Another use case could be the following: “How can I control the optimization results?”. Meridian includes the possibility of applying constraints on media channel budgets. In the configuration, it is possible to impose the fact that TV spend must not exceed 120% of historical levels, or Search must receive at least 15% of the budget, for example.

Finally, even with a constant budget, spending can be invested in different ways. For example, should you invest steadily over time, or concentrate spending on shorter high-intensity bursts? The same budget does not mean the same impact, and the Meridian optimizer can examine the different options: it also supports different flighting strategies to find the best way to spend the media budget over time.

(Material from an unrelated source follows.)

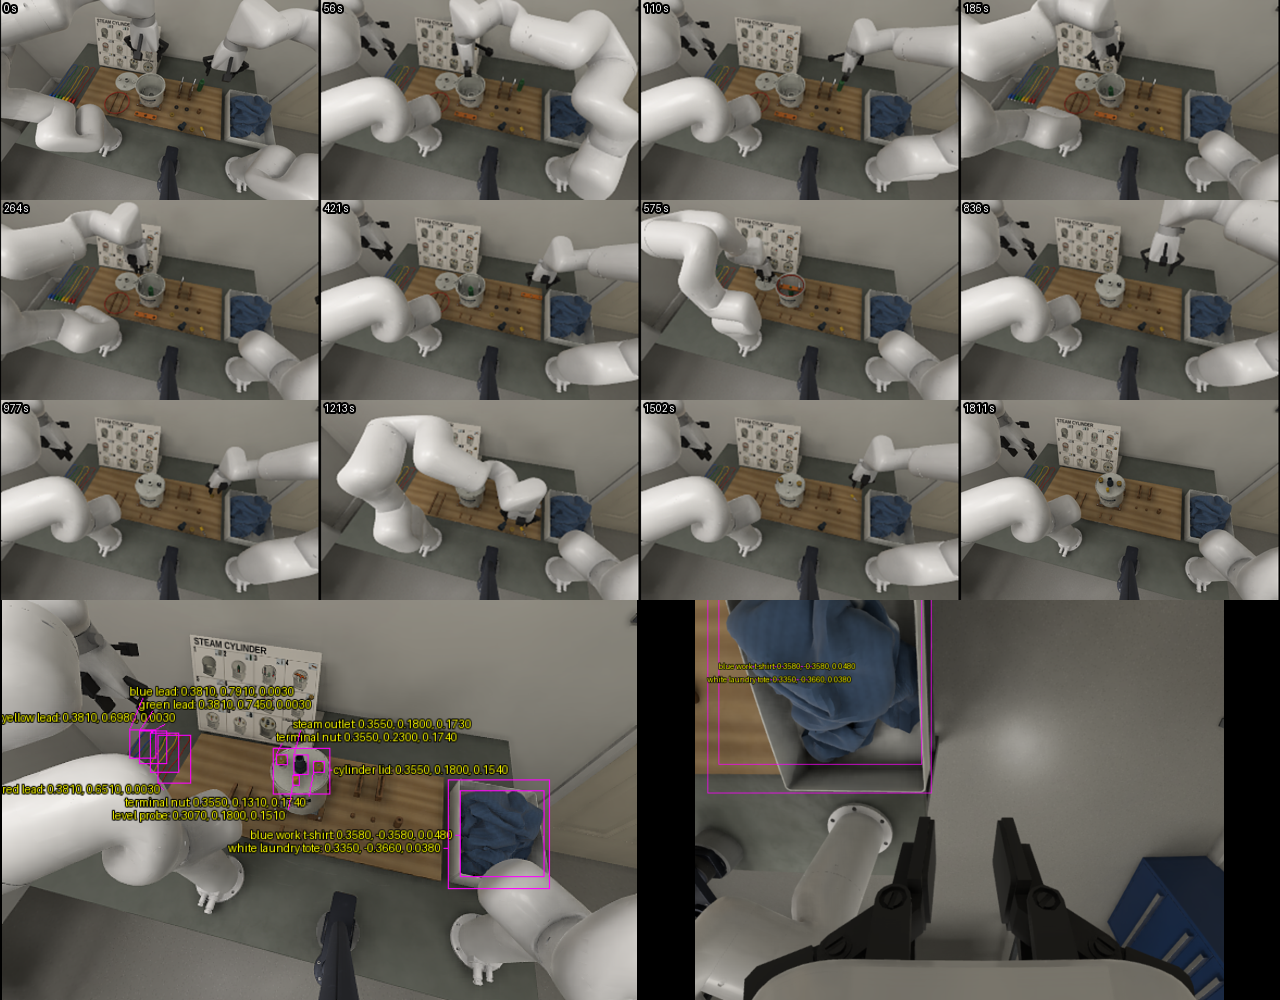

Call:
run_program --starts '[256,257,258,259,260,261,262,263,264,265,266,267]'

However, not all optimizations lead to higher returns, as evidenced by the next figure. This is an output of the Meridian optimizer, which shows us that despite optimization, some channels see a drop in incremental revenue. That reinforces the idea that Meridian is an assistance tool: reallocating budget can have consequences for several media channels, and quantification of risks related to this potential reallocation is always needed.

Meridian, a tool to turn insights into decisions

Meridian allows for leveraging complementary saturation views to propose a forward-looking budget allocation across different scenarios (fixed budget, flexible budget, media budget constraints, temporal flighting pattern). This complete approach enables decision makers to capitalize on historical performance to make the best choice at the right time for the future.

However, a careful configuration is required to achieve this optimal allocation, from prior specification to scenario design. A business view is also needed afterwards, to challenge optimizer results and to take the best decision according to real market constraints. A dual expertise, technical and business, is necessary for this type of project: models guide, but humans decide.